Недовольная Марья одевалась. «Ох, несчастье, несчастье», — тревожно металась Раиса Михайловна. Андрюша стал ей чудовищно дорог, значительно дороже ковра. Наскоро собрались в путь. Заглянул сосед Бесшумов, растревоженный криками малыша, которые он принял за воздушную тревогу. Пожевав бумагу, он сонно скрылся, промычав про несоответствие.
По дороге к врачам Марья расплакалась.
— Ты чево? — спросила ее Раиса Михайловна.
— Жалко Андрюшу, — ответила та.
Она жалела также свои мысли, которые вились вокруг ее лба, как бабочки. Детская больница была сумрачна, и люди в белых халатах были в ней строгие, почти как ружья.
Раисе Михайловне велели приехать за дитем спустя, когда точно скажут по телефону. На другой день обнаружилось, что посещать больного ребенка нельзя: в больнице объявили карантин.
Одуревшая Раиса Михайловна целыми часами бродила по квартире. «Хорошо еще, что муж не скоро вернется», — думала она. Звонила в больницу, ей отвечали коротко: «Все, что нужно, будет сделано». Одна Марья была веселая. Она говорила соседу Бесшумову, что ребенок все равно умрет, но-де от этого Раиса Михайловна должна только веселиться. Когда Бесшумов, пожевав бумагу, спрашивал «почему веселиться», Марья загадочно улыбалась и отвечала только, что будет больше свету. Она везде находила свет, но в то же время плакала от постоянного присутствия мрака. Правда, плакала по-особому, без плача в душе, так что слезы катились по ней, как по железу.
Откуда-то появилась черненькая старушка; посмотрев на все круглыми глазами, она сказала, что любит тьму…
Раиса Михайловна все болела за испорченный ковер и, не зная, что с ним делать, скрутила из него валик для дивана. «Все-таки нашел применение», — сказала она про себя.

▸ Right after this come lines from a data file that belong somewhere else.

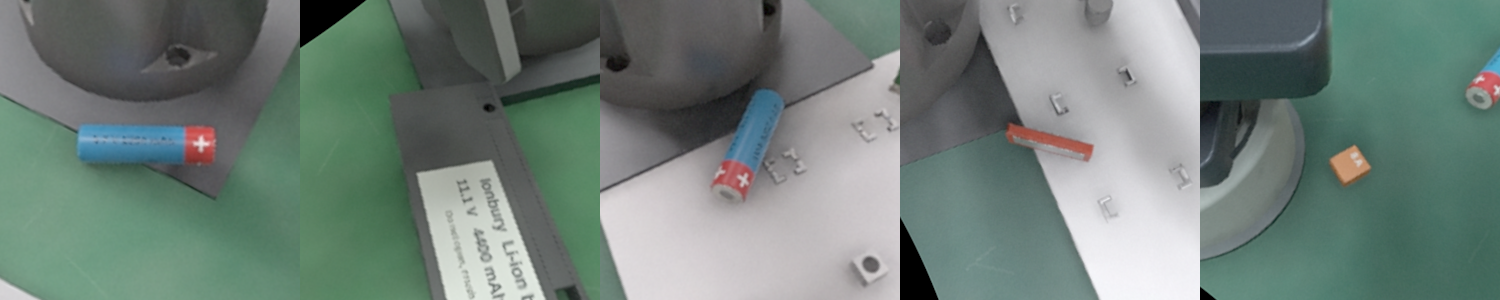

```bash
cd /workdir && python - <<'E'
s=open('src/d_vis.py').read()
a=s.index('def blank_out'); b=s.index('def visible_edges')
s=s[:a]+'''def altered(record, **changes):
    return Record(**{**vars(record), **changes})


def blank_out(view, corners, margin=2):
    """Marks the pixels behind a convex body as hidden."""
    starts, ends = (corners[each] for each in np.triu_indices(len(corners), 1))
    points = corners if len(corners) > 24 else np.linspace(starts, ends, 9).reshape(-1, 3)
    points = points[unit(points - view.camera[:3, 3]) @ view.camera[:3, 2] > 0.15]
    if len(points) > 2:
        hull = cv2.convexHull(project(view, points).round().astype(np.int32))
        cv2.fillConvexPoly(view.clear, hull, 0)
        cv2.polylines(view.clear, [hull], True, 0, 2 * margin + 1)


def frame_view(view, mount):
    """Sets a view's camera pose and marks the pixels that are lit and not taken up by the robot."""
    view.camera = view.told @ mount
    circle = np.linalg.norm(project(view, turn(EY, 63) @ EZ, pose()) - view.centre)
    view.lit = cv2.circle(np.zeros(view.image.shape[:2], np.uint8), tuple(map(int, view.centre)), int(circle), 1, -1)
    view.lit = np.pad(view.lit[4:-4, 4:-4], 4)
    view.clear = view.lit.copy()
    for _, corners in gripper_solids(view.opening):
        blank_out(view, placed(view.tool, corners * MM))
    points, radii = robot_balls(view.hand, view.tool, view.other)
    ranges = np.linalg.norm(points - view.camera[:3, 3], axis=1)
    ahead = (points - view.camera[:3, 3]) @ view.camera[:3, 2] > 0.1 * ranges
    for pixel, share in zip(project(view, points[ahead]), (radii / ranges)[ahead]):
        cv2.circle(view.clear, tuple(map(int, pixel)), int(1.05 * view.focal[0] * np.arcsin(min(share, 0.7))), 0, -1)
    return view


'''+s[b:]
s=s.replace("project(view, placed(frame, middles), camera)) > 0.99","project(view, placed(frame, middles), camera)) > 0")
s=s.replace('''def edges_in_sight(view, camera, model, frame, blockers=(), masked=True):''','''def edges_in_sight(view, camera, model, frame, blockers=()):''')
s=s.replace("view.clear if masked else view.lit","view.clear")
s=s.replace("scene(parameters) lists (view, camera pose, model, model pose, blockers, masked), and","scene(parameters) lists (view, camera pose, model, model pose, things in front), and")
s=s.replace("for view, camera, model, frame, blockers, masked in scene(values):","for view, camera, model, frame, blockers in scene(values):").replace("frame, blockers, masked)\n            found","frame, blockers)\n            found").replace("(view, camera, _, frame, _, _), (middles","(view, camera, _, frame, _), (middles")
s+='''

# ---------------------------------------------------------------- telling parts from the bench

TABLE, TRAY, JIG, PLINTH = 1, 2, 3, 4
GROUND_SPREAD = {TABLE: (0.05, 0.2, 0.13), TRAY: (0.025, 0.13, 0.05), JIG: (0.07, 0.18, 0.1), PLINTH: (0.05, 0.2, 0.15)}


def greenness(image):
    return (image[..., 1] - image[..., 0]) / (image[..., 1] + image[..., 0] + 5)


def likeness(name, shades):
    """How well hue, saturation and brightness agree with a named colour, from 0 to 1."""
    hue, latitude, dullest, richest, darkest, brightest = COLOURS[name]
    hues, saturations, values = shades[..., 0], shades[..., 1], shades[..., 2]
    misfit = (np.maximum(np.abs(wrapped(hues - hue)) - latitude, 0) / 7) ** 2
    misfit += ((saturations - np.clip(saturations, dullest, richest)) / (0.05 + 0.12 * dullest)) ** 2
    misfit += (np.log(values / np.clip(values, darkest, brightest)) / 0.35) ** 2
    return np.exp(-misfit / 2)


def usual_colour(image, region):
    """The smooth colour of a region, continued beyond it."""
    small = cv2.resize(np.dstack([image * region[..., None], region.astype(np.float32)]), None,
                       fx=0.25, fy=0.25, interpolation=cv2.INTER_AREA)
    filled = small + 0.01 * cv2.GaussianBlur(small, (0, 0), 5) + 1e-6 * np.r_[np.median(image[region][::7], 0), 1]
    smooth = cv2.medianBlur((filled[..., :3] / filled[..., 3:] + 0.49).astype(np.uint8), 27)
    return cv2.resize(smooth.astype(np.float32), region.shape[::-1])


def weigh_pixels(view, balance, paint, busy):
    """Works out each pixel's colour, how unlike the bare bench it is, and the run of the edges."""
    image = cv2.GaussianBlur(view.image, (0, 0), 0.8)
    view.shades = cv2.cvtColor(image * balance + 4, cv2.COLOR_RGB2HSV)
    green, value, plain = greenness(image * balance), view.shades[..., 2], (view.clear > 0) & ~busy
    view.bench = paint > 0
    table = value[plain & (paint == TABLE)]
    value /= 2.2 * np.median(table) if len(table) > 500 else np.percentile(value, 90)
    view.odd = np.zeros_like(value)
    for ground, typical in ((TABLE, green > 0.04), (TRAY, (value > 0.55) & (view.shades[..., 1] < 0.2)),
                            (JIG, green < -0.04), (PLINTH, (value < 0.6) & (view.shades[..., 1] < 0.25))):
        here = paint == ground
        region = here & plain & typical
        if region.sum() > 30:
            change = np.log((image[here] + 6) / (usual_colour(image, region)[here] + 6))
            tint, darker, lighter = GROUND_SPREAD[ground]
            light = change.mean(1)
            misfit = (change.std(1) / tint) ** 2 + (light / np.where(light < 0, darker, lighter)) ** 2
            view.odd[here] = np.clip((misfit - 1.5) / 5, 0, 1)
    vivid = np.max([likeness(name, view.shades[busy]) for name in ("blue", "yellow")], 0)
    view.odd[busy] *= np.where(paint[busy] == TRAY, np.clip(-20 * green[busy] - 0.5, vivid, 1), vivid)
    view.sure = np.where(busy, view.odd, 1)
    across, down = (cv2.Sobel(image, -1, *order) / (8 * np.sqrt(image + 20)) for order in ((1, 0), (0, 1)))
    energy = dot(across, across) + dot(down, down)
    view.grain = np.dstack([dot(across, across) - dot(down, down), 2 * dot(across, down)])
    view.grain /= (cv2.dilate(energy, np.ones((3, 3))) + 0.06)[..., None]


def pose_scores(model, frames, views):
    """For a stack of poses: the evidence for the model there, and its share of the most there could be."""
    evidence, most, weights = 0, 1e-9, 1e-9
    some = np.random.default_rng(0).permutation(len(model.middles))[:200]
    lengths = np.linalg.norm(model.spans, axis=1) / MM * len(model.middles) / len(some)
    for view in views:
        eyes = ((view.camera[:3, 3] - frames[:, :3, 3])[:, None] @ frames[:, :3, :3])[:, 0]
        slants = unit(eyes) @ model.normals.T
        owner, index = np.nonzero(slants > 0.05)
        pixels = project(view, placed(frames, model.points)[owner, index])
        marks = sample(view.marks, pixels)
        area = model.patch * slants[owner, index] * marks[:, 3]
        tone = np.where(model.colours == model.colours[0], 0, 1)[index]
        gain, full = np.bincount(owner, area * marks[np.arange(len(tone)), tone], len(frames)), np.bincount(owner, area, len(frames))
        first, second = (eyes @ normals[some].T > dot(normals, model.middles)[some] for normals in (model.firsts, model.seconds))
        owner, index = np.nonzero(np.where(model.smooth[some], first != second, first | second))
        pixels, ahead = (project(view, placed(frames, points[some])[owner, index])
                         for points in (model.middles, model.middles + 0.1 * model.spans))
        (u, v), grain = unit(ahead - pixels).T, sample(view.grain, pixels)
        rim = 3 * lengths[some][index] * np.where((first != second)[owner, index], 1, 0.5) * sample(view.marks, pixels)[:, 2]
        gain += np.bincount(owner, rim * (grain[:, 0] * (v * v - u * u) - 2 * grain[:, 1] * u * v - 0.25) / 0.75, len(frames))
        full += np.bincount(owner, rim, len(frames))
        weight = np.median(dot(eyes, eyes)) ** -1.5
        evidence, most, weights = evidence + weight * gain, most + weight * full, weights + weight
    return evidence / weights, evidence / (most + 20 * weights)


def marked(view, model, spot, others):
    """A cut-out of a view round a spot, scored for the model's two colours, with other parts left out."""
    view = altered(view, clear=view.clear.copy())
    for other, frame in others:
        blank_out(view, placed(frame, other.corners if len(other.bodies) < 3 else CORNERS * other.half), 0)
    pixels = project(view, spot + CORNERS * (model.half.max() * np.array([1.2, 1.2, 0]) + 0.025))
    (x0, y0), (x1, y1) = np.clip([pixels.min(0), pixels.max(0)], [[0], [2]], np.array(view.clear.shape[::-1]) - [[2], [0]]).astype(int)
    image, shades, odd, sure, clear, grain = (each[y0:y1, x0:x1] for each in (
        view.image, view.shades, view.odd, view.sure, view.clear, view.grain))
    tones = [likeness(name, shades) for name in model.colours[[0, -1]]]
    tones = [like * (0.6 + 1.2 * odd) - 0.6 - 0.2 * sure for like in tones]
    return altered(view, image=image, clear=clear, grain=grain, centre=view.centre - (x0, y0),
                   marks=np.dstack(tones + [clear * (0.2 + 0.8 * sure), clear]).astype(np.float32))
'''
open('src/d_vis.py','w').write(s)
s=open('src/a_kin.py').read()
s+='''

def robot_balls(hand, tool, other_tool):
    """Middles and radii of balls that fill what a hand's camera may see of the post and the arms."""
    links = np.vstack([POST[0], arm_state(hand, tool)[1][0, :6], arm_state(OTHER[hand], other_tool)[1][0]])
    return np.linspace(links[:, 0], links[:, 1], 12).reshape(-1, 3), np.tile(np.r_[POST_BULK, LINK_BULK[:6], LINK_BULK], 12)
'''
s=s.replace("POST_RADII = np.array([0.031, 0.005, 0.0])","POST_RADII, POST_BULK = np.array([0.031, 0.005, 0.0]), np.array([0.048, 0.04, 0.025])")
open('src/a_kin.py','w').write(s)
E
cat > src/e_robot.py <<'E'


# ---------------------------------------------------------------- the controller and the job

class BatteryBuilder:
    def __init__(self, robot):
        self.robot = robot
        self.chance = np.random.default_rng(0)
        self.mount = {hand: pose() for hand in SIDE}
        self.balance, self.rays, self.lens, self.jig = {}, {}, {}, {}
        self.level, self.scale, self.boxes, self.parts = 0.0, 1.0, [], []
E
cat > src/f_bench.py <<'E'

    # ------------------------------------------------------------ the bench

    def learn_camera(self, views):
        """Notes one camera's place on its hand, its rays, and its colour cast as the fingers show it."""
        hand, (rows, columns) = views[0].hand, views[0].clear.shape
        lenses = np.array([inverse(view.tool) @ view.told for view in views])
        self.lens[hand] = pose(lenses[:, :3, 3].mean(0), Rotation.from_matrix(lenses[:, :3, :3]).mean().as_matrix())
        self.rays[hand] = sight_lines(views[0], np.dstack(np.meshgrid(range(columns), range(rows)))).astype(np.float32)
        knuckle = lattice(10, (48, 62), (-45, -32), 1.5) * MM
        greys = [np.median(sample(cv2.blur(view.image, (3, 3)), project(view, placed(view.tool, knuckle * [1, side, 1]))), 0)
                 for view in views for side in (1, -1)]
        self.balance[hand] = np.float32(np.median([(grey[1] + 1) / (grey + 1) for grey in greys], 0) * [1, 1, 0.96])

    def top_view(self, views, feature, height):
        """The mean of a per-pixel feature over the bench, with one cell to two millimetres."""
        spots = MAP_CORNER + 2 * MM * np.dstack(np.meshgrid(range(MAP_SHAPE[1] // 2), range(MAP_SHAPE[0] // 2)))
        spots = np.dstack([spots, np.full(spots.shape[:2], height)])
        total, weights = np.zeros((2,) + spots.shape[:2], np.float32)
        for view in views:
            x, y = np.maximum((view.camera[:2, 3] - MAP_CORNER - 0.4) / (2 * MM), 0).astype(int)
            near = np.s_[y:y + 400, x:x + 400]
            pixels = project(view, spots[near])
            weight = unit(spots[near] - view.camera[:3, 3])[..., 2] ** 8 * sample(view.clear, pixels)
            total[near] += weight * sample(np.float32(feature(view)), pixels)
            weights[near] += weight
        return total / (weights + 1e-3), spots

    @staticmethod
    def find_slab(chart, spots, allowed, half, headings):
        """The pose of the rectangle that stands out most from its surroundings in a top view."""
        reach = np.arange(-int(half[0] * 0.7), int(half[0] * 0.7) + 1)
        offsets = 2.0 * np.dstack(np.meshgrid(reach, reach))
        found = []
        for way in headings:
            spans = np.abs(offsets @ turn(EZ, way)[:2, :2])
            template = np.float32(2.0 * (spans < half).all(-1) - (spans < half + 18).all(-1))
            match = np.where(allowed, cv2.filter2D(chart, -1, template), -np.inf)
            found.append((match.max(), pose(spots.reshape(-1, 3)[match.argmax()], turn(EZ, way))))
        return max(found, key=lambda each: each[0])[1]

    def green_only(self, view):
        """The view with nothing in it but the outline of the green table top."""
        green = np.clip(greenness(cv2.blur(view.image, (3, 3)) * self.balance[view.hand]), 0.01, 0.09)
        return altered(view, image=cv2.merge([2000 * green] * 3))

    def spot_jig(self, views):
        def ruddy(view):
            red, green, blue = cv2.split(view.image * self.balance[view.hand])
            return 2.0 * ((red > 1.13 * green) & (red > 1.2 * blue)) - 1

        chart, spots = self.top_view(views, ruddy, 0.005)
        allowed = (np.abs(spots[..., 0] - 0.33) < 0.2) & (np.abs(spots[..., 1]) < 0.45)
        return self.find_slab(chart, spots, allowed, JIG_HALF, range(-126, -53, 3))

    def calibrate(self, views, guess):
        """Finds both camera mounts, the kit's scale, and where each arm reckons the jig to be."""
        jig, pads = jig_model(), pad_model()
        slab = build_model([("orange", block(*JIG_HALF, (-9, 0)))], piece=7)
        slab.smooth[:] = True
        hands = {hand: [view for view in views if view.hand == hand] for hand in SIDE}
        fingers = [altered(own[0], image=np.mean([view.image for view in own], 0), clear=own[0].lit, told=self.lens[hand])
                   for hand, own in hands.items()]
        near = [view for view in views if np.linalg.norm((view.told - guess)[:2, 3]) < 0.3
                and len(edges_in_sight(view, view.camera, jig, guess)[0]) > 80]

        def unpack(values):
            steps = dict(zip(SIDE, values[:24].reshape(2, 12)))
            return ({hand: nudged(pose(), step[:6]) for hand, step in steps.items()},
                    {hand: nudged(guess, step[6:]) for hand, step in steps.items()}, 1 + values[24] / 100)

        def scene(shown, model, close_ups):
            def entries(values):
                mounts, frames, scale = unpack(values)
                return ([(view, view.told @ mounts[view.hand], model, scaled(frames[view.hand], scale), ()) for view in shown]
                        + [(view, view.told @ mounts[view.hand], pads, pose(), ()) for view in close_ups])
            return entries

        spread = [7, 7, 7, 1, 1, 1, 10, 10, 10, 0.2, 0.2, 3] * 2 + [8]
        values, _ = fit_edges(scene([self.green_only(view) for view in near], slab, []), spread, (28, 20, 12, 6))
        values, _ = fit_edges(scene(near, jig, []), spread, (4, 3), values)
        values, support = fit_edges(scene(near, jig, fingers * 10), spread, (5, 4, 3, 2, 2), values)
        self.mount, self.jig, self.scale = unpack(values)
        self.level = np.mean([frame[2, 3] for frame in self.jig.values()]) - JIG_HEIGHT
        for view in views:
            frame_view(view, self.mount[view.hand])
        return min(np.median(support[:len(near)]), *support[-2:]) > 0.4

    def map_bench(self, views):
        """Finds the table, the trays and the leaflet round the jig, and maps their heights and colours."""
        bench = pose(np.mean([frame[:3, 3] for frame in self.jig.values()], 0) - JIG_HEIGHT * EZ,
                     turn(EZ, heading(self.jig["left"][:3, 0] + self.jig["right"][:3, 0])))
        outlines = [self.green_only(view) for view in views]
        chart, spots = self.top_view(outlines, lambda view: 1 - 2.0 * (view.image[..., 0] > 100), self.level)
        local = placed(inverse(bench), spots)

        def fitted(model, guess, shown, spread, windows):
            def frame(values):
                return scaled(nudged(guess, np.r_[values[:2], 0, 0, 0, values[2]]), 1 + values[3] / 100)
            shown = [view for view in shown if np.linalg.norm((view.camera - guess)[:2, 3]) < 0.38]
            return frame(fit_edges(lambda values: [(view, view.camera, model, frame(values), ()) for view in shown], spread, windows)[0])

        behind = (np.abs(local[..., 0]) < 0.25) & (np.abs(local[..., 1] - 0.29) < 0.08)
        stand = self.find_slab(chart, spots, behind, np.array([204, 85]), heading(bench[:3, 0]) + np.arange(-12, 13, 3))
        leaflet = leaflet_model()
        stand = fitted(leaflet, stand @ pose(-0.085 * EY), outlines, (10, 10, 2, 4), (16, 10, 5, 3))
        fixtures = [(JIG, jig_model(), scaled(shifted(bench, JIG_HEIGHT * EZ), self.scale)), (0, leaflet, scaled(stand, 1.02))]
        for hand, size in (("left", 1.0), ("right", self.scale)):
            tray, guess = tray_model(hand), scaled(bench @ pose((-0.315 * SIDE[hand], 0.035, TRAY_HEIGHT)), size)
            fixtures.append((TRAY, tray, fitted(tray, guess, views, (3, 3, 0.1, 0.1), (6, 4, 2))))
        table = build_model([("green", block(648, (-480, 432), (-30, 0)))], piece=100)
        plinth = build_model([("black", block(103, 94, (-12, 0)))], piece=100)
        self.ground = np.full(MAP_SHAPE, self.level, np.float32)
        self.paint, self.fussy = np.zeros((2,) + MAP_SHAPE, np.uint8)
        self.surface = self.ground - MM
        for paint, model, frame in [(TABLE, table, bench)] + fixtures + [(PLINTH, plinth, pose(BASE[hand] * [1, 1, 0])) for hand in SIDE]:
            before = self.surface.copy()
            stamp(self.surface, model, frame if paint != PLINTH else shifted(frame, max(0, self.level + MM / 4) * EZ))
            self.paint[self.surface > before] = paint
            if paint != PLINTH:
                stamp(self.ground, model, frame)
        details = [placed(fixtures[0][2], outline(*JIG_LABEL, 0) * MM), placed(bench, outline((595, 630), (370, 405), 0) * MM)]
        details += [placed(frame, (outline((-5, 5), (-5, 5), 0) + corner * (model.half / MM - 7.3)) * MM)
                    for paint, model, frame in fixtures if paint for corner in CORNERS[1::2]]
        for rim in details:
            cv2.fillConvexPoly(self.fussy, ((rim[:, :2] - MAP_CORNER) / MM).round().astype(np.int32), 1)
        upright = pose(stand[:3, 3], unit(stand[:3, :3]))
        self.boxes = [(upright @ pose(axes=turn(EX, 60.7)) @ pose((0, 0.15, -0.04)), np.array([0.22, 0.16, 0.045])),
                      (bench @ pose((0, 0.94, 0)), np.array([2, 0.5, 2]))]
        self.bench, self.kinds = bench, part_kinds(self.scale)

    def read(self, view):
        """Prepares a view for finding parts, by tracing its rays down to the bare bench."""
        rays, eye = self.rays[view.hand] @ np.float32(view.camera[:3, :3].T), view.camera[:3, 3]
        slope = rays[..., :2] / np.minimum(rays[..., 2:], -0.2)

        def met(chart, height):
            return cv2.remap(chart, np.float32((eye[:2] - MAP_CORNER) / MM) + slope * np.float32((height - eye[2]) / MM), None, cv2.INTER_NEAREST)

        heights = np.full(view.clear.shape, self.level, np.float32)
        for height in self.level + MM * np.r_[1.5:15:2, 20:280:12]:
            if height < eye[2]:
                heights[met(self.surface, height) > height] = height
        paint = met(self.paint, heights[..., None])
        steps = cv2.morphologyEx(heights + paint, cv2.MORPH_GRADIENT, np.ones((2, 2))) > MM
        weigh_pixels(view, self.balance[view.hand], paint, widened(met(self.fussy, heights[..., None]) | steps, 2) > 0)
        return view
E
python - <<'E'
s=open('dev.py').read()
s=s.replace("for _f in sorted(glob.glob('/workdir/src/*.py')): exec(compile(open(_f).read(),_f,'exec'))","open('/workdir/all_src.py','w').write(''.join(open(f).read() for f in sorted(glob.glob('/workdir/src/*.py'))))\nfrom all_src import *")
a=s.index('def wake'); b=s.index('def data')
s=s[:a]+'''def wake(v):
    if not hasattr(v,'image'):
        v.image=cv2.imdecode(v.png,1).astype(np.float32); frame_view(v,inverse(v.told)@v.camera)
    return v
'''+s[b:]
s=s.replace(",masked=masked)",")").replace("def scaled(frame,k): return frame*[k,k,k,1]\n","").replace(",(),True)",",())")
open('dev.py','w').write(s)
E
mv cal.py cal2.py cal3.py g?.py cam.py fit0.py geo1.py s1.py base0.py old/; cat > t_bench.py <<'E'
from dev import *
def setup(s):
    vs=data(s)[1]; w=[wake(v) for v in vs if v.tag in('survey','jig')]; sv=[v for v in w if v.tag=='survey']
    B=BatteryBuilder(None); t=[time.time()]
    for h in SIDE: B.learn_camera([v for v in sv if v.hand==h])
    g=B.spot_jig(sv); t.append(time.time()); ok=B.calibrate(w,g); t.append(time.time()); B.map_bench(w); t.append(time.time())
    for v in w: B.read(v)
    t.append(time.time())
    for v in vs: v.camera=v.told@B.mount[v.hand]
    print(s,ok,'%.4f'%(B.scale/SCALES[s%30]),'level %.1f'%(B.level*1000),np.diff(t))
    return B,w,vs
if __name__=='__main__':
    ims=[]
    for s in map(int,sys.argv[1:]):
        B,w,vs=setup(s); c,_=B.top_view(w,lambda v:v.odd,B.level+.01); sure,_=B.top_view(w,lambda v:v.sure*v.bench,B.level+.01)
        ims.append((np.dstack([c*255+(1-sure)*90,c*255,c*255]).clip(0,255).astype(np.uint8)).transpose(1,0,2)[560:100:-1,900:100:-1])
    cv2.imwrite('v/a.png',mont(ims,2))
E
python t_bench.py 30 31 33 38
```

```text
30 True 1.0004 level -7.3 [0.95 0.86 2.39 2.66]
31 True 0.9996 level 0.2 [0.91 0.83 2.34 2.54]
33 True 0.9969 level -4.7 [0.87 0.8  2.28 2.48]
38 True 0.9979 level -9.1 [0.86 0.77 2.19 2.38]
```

…В больнице было светло и пусто. Андрюша все время плакал. «Сейчас тебе не будет больно», — сказал ему высокий и умный врач. И правда, малыша внимательно усыпили, прежде чем отнять две кисти рук (почти все косточки внутри были переломаны и измельчены ударами ножниц, и — чтобы не началась гангрена — это был единственный выход). Поэтому, уже после того как отрезали его кисточки, Андрюше стало легко-легко; только когда его перебинтовывали, он помахал своими культяпками и удивился: «А где мои ручки?» И даже не заплакал.
…Когда мамаша приняла из больницы своего малыша, сморщенного в улыбке и отсутствии, то сначала она ничего не соображала. Все пыталась развязать культяпки и проверить: есть ручки или нет? Привезла домой на такси, как все равно с праздника. Марья раздела дитя и, крякнув, потащила его играть в прятки. И все улыбалась в окно чучельным, ставшим не по-здешнему лохматым лицом. Во время пряток уснула и опять видела ангела, которого в то же время не видела. Андрюша лизнул ее сонный, замогильный нос и помахал культяпками, как бы здороваясь. «А где мои ручки, мамочка?» — тосковал он и, как тень, плелся за мамой, куда бы она ни пошла. Раиса Михайловна драила пол. Из кухни раздавался храп Марьи, считавшей, что у нее пухнет живот.